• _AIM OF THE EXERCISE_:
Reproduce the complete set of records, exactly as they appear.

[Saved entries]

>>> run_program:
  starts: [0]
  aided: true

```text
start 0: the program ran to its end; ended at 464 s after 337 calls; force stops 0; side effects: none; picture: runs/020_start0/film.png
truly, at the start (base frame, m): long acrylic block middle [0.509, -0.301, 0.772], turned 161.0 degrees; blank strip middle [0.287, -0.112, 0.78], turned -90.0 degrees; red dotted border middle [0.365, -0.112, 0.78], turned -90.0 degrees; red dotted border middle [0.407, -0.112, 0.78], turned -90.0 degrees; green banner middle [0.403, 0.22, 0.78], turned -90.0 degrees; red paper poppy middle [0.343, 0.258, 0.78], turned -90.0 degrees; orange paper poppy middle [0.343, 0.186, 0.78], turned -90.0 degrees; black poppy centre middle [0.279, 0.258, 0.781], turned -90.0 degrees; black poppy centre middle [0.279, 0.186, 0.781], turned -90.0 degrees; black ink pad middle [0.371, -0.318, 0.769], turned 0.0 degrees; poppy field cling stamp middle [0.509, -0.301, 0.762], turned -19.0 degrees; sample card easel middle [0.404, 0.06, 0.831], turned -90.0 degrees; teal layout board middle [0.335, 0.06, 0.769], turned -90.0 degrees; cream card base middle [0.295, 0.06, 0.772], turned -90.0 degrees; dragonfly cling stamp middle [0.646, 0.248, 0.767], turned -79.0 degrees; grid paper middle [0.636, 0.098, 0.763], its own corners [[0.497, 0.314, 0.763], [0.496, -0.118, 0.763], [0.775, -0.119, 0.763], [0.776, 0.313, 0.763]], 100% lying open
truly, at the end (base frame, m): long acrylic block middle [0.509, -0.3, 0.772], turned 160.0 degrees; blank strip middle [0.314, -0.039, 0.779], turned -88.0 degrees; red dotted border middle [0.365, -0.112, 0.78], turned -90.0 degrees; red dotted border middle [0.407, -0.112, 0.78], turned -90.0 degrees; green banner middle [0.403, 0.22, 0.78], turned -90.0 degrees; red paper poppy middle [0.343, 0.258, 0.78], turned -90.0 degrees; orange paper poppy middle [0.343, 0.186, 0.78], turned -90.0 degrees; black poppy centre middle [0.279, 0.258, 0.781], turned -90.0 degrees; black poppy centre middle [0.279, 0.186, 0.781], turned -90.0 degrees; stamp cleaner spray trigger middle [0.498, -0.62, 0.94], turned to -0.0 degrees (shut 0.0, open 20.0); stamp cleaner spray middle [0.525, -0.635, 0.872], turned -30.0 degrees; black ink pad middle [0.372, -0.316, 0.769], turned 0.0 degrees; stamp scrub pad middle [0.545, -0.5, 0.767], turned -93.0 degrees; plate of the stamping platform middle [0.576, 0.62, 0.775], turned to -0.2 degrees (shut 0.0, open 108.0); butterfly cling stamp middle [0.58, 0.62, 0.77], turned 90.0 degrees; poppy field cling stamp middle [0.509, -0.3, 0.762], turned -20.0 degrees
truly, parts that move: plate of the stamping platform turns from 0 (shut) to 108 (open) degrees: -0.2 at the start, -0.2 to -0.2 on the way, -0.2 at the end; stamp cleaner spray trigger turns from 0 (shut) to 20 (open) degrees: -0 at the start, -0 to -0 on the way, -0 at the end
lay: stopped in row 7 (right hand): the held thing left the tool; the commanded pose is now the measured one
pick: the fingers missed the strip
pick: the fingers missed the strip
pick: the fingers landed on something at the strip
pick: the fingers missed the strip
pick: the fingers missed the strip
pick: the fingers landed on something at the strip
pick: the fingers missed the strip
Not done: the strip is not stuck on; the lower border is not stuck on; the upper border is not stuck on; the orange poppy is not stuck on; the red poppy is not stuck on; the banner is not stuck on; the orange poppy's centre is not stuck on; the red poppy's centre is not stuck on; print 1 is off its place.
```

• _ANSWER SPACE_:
>>> run_program:
  starts: [0]
  aided: true

```text
start 0: the program ran to its end; ended at 464 s after 337 calls; force stops 0; side effects: none; picture: runs/020_start0/film.png
truly, at the start (base frame, m): long acrylic block middle [0.509, -0.301, 0.772], turned 161.0 degrees; blank strip middle [0.287, -0.112, 0.78], turned -90.0 degrees; red dotted border middle [0.365, -0.112, 0.78], turned -90.0 degrees; red dotted border middle [0.407, -0.112, 0.78], turned -90.0 degrees; green banner middle [0.403, 0.22, 0.78], turned -90.0 degrees; red paper poppy middle [0.343, 0.258, 0.78], turned -90.0 degrees; orange paper poppy middle [0.343, 0.186, 0.78], turned -90.0 degrees; black poppy centre middle [0.279, 0.258, 0.781], turned -90.0 degrees; black poppy centre middle [0.279, 0.186, 0.781], turned -90.0 degrees; black ink pad middle [0.371, -0.318, 0.769], turned 0.0 degrees; poppy field cling stamp middle [0.509, -0.301, 0.762], turned -19.0 degrees; sample card easel middle [0.404, 0.06, 0.831], turned -90.0 degrees; teal layout board middle [0.335, 0.06, 0.769], turned -90.0 degrees; cream card base middle [0.295, 0.06, 0.772], turned -90.0 degrees; dragonfly cling stamp middle [0.646, 0.248, 0.767], turned -79.0 degrees; grid paper middle [0.636, 0.098, 0.763], its own corners [[0.497, 0.314, 0.763], [0.496, -0.118, 0.763], [0.775, -0.119, 0.763], [0.776, 0.313, 0.763]], 100% lying open
truly, at the end (base frame, m): long acrylic block middle [0.509, -0.3, 0.772], turned 160.0 degrees; blank strip middle [0.314, -0.039, 0.779], turned -88.0 degrees; red dotted border middle [0.365, -0.112, 0.78], turned -90.0 degrees; red dotted border middle [0.407, -0.112, 0.78], turned -90.0 degrees; green banner middle [0.403, 0.22, 0.78], turned -90.0 degrees; red paper poppy middle [0.343, 0.258, 0.78], turned -90.0 degrees; orange paper poppy middle [0.343, 0.186, 0.78], turned -90.0 degrees; black poppy centre middle [0.279, 0.258, 0.781], turned -90.0 degrees; black poppy centre middle [0.279, 0.186, 0.781], turned -90.0 degrees; stamp cleaner spray trigger middle [0.498, -0.62, 0.94], turned to -0.0 degrees (shut 0.0, open 20.0); stamp cleaner spray middle [0.525, -0.635, 0.872], turned -30.0 degrees; black ink pad middle [0.372, -0.316, 0.769], turned 0.0 degrees; stamp scrub pad middle [0.545, -0.5, 0.767], turned -93.0 degrees; plate of the stamping platform middle [0.576, 0.62, 0.775], turned to -0.2 degrees (shut 0.0, open 108.0); butterfly cling stamp middle [0.58, 0.62, 0.77], turned 90.0 degrees; poppy field cling stamp middle [0.509, -0.3, 0.762], turned -20.0 degrees
truly, parts that move: plate of the stamping platform turns from 0 (shut) to 108 (open) degrees: -0.2 at the start, -0.2 to -0.2 on the way, -0.2 at the end; stamp cleaner spray trigger turns from 0 (shut) to 20 (open) degrees: -0 at the start, -0 to -0 on the way, -0 at the end
lay: stopped in row 7 (right hand): the held thing left the tool; the commanded pose is now the measured one
pick: the fingers missed the strip
pick: the fingers missed the strip
pick: the fingers landed on something at the strip
pick: the fingers missed the strip
pick: the fingers missed the strip
pick: the fingers landed on something at the strip
pick: the fingers missed the strip
Not done: the strip is not stuck on; the lower border is not stuck on; the upper border is not stuck on; the orange poppy is not stuck on; the red poppy is not stuck on; the banner is not stuck on; the orange poppy's centre is not stuck on; the red poppy's centre is not stuck on; print 1 is off its place.
```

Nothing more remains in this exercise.